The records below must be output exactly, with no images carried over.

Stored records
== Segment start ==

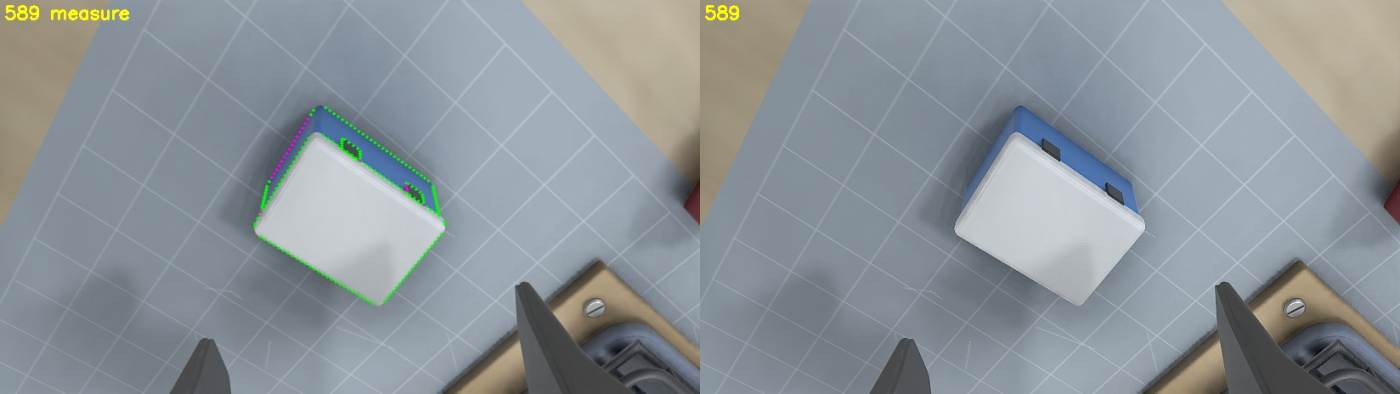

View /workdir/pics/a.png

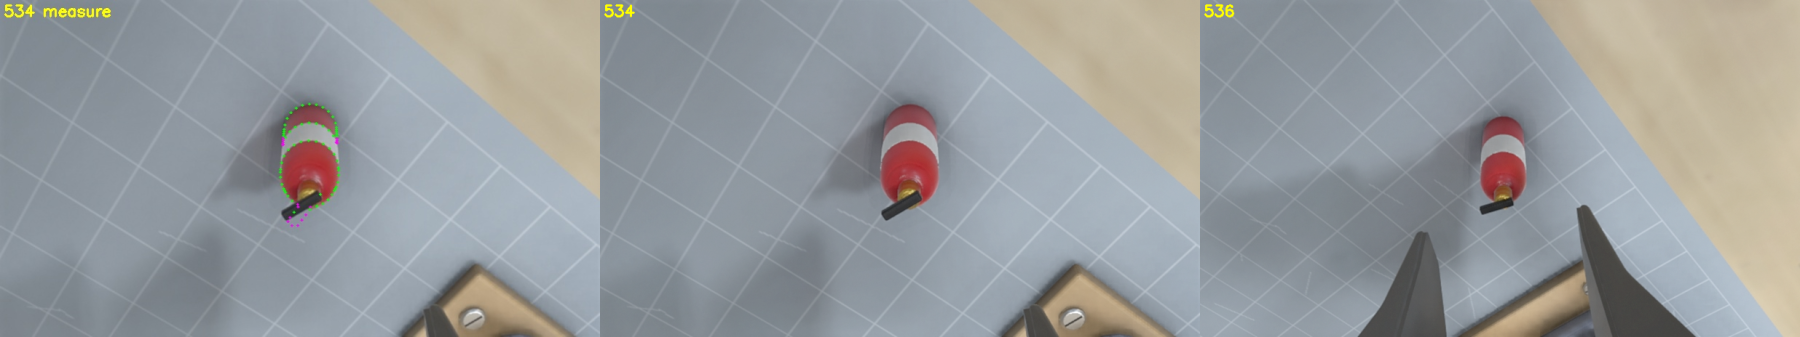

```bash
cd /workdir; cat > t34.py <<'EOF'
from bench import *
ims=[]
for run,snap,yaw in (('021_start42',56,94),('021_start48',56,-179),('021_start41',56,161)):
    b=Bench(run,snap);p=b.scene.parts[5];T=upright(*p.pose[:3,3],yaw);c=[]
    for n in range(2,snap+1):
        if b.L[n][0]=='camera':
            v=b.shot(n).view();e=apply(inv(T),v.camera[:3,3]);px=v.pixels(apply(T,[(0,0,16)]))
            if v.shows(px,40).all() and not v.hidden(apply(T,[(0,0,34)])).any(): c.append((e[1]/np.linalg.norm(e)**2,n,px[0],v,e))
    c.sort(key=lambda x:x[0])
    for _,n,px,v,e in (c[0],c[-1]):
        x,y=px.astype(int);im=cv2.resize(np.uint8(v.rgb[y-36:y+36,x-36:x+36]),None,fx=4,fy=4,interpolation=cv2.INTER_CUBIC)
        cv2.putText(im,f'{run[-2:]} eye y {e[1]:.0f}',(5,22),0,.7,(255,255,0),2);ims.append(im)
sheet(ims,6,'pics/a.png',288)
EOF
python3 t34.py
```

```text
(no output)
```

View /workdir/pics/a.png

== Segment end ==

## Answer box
View /workdir/pics/a.png


```bash
cd /workdir; cat > t34.py <<'EOF'
from bench import *
ims=[]
for run,snap,yaw in (('021_start42',56,94),('021_start48',56,-179),('021_start41',56,161)):
    b=Bench(run,snap);p=b.scene.parts[5];T=upright(*p.pose[:3,3],yaw);c=[]
    for n in range(2,snap+1):
        if b.L[n][0]=='camera':
            v=b.shot(n).view();e=apply(inv(T),v.camera[:3,3]);px=v.pixels(apply(T,[(0,0,16)]))
            if v.shows(px,40).all() and not v.hidden(apply(T,[(0,0,34)])).any(): c.append((e[1]/np.linalg.norm(e)**2,n,px[0],v,e))
    c.sort(key=lambda x:x[0])
    for _,n,px,v,e in (c[0],c[-1]):
        x,y=px.astype(int);im=cv2.resize(np.uint8(v.rgb[y-36:y+36,x-36:x+36]),None,fx=4,fy=4,interpolation=cv2.INTER_CUBIC)
        cv2.putText(im,f'{run[-2:]} eye y {e[1]:.0f}',(5,22),0,.7,(255,255,0),2);ims.append(im)
sheet(ims,6,'pics/a.png',288)
EOF
python3 t34.py
```

```text
(no output)
```

View /workdir/pics/a.png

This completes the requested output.